Still, two months and two more reigns later, Big Guido walked away from IWA having done the one thing no one thought he could — make Puerto Rico believe in the Full Blooded Italians.


WWE One Night Stand: The Big Guy Returns (Again)

In 2005 and 2006, WWE’s nostalgia circuit rang the bell, and Big Guido answered — with a folding chair and a death stare. He joined the F.B.I. reunion at ECW One Night Stand, and though he did little more than provide beefy backup, fans roared like they were seeing The Rock.

And then came the June 13, 2006 episode of ECW on Sci-Fi (yes, Sci-Fi — because why not?). Big Guido entered the infamous Hardcore Battle Royal. And in true ECW fashion, he was thrown out by Big Show, helped Sabu eliminate Big Show in return, and then disappeared again like a garlic-scented phantom in track pants.

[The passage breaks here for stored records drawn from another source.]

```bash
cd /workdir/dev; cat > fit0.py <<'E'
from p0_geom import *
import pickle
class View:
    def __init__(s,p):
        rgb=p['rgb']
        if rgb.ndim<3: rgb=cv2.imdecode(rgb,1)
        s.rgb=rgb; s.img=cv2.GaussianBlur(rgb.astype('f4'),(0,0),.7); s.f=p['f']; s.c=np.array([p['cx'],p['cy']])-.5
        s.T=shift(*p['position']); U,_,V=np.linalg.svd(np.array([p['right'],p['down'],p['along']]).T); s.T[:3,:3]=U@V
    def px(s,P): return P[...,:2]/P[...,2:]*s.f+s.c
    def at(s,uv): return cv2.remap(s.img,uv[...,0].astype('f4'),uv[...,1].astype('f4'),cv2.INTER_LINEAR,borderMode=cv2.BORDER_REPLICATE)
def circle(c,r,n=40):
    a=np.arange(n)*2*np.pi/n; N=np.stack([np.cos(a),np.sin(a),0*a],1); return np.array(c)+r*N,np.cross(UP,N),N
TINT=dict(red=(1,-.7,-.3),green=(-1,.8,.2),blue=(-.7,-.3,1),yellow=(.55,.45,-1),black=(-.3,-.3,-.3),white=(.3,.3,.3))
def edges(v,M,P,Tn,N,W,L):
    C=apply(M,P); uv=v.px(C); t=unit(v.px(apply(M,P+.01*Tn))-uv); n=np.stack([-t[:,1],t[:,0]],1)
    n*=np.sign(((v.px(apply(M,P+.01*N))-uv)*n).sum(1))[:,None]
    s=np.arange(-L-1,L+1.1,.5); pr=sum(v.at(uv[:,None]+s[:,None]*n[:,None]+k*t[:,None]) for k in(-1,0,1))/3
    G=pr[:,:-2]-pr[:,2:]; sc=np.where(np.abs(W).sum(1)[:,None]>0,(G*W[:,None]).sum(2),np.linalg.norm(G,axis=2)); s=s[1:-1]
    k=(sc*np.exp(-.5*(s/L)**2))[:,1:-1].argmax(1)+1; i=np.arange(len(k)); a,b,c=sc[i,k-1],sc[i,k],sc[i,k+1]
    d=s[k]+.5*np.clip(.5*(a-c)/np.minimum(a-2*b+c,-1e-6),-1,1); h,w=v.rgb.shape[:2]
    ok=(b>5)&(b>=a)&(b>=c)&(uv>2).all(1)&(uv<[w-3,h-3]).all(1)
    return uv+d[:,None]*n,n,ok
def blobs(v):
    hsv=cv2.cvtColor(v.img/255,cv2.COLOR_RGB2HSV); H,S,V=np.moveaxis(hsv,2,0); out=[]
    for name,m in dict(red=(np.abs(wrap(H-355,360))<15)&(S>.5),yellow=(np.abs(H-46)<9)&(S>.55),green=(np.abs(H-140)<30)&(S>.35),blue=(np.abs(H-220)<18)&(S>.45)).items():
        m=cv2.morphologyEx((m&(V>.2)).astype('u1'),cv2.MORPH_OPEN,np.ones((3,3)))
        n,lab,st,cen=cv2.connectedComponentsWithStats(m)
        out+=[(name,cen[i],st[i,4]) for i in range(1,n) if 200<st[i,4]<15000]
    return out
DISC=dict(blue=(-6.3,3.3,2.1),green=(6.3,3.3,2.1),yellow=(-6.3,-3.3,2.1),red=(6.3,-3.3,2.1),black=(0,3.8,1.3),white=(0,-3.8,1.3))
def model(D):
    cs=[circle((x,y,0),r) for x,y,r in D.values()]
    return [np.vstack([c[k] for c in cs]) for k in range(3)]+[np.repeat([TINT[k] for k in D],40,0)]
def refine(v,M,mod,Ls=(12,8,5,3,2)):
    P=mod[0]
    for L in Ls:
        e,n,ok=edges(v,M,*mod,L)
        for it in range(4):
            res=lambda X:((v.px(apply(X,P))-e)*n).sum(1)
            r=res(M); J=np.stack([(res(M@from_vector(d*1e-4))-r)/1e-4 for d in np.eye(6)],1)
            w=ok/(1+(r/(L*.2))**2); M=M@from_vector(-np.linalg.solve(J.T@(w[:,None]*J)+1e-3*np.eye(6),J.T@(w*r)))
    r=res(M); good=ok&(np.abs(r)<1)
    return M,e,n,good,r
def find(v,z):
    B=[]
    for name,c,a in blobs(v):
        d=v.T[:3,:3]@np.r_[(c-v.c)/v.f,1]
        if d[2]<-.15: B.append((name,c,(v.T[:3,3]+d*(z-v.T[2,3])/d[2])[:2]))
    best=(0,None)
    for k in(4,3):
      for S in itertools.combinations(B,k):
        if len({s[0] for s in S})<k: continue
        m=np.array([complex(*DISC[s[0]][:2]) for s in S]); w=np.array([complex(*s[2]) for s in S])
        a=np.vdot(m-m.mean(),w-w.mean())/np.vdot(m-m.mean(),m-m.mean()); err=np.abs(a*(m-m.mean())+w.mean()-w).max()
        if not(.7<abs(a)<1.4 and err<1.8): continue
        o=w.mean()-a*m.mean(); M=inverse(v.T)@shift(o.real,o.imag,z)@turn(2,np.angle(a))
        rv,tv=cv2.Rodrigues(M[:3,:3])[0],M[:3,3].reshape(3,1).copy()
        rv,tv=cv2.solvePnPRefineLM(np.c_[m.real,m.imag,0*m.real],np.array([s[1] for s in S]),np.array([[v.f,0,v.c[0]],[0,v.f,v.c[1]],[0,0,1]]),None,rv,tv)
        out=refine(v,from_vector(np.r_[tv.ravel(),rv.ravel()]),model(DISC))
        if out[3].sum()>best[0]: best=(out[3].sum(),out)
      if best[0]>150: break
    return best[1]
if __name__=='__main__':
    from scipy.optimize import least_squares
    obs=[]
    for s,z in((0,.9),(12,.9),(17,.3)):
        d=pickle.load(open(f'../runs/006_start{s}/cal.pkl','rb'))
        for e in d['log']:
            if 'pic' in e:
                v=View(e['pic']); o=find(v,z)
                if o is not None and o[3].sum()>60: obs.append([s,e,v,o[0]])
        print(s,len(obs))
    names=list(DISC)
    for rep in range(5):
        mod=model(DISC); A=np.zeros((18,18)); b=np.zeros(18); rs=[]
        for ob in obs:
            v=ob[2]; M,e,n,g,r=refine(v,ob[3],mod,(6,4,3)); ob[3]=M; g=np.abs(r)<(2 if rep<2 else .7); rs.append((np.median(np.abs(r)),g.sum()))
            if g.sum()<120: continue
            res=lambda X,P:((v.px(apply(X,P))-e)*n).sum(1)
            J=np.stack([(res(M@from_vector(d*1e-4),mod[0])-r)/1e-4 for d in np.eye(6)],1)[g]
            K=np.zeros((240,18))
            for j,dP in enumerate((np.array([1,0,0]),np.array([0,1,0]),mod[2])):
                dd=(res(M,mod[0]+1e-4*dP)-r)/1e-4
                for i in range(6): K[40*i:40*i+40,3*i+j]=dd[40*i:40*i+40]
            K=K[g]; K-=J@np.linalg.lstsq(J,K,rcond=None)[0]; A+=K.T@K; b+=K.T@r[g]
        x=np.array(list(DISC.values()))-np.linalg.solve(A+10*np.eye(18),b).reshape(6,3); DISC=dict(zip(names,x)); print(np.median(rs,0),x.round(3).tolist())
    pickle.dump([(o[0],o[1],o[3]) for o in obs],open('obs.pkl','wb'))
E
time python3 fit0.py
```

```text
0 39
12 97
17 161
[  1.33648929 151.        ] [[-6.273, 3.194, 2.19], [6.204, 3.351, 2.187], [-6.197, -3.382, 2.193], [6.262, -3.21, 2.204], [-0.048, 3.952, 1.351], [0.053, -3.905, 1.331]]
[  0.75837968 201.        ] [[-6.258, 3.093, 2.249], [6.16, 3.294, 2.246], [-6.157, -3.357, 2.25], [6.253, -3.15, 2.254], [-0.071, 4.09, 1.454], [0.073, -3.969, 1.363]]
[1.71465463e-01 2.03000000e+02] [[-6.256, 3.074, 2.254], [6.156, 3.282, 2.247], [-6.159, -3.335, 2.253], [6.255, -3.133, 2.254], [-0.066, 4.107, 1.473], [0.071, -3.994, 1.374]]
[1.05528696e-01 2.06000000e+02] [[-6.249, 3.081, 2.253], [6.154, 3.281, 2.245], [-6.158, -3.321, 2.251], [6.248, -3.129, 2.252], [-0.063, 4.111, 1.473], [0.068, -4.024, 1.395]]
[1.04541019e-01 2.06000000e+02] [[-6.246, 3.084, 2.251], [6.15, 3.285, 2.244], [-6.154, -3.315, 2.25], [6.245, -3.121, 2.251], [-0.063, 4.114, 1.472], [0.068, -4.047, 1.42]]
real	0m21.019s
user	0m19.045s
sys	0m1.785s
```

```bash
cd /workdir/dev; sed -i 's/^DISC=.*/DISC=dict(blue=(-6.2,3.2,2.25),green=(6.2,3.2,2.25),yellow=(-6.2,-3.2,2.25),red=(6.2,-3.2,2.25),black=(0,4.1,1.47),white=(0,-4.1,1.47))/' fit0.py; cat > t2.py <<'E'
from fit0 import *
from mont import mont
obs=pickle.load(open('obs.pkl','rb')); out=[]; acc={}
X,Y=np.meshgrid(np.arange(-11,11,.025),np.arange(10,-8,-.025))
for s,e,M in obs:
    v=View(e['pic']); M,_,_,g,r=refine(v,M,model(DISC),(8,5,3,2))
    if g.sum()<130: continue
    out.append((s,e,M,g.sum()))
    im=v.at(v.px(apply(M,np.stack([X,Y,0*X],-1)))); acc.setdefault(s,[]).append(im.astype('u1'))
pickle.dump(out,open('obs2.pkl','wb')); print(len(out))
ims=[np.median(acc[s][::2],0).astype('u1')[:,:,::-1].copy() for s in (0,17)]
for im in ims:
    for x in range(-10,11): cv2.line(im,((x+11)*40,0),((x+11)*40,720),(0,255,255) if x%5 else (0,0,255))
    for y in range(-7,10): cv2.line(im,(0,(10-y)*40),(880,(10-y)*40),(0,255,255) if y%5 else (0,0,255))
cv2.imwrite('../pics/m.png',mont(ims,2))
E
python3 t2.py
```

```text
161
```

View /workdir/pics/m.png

After that night, Big Guido retired from active competition — possibly because he realized AEW hadn’t been invented yet, and there was no other promotion left willing to pay him to just look intimidating.


Heavyweight Titles, Indie Runs, and Empire State of Mind

Outside of ECW and WWE, Big Guido was busy in the indies. He held heavyweight gold in Eastern States Wrestling (not to be confused with a middle school volleyball league), Empire State Wrestling, and even picked up a tag title in New Breed Wrestling with Tony DeVito. It wasn’t Madison Square Garden, but it wasn’t a VFW hall with 17 people and a barking dog either. Okay, sometimes it was that — but it paid gas money.


The Legacy: A Giant With a Garlic Knot Heart

Big Guido’s wrestling legacy won’t be measured in Meltzer stars. He didn’t have a flashy moveset. He didn’t invent the Canadian Destroyer. He didn’t cut promos with tears in his eyes and a microphone trembling in his hand.

But what he did do was matter. He fit a role. He played it perfectly. He was the giant who stood next to the misfits and made them look like threats. He was a physical gag in a violent cartoon, a 300-pound reminder that size still matters in a business full of flippy boys and vegan champions.

He may have only spoken five times in 20 years, but when he did, it probably ended with somebody getting thrown into a dumpster.


Final Thoughts: The Pasta of Pain

If the wrestling world were a plate of spaghetti, Big Guido was the meatball — massive, satisfying, and capable of knocking a man unconscious if thrown hard enough.

He didn’t need to headline WrestleMania. He didn’t need a catchphrase. All he needed was a scowl, a track suit, and Little Guido screaming at a referee in the background.

Salute to Big Guido — wrestling’s finest example that you don’t need to say much when you are the punctuation mark.